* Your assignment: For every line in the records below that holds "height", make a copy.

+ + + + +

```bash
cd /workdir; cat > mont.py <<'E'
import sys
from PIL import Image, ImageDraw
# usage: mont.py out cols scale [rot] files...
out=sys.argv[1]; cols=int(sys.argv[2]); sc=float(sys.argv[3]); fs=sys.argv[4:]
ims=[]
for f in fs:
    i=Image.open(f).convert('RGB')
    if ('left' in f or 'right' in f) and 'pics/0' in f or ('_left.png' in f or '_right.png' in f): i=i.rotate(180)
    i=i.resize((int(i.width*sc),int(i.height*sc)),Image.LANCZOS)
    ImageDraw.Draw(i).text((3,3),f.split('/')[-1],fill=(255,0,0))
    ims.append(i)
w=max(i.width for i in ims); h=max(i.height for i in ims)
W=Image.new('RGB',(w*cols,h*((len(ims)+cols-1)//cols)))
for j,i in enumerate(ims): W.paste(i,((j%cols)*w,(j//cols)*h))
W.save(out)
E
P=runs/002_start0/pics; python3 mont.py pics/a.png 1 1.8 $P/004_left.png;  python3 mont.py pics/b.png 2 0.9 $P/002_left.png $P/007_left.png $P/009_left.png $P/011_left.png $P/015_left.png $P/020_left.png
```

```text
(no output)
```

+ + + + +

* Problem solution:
    i=i.resize((int(i.width*sc),int(i.height*sc)),Image.LANCZOS)
w=max(i.width for i in ims); h=max(i.height for i in ims)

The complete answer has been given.